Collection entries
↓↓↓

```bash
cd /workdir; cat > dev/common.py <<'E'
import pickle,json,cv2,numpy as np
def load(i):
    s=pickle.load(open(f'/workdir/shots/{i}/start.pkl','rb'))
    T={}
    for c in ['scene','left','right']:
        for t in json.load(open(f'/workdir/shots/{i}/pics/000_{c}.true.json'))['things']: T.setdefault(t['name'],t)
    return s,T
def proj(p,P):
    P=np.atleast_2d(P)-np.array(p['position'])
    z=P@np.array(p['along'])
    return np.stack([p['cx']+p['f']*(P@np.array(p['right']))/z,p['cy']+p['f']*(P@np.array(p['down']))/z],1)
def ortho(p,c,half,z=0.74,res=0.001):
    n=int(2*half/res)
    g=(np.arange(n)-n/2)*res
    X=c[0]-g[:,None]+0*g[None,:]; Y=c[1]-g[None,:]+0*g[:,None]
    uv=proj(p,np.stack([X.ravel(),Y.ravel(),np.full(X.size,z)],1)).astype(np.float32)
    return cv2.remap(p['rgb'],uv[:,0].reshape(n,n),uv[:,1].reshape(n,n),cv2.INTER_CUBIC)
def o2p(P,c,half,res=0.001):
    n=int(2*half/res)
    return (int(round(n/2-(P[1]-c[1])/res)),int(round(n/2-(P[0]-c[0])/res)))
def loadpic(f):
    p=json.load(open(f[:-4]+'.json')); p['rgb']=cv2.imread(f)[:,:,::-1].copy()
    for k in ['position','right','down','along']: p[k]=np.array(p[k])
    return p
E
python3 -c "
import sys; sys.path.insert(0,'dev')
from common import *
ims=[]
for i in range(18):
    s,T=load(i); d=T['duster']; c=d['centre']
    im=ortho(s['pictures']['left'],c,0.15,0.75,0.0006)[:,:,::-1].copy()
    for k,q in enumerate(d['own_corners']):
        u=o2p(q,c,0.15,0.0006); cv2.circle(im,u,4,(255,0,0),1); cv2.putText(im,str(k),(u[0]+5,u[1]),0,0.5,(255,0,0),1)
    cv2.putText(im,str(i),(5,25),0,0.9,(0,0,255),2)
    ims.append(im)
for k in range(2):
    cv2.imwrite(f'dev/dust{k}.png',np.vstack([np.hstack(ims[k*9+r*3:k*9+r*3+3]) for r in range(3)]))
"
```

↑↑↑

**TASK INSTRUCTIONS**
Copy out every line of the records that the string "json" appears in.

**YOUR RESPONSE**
import pickle,json,cv2,numpy as np
        for t in json.load(open(f'/workdir/shots/{i}/pics/000_{c}.true.json'))['things']: T.setdefault(t['name'],t)
    p=json.load(open(f[:-4]+'.json')); p['rgb']=cv2.imread(f)[:,:,::-1].copy()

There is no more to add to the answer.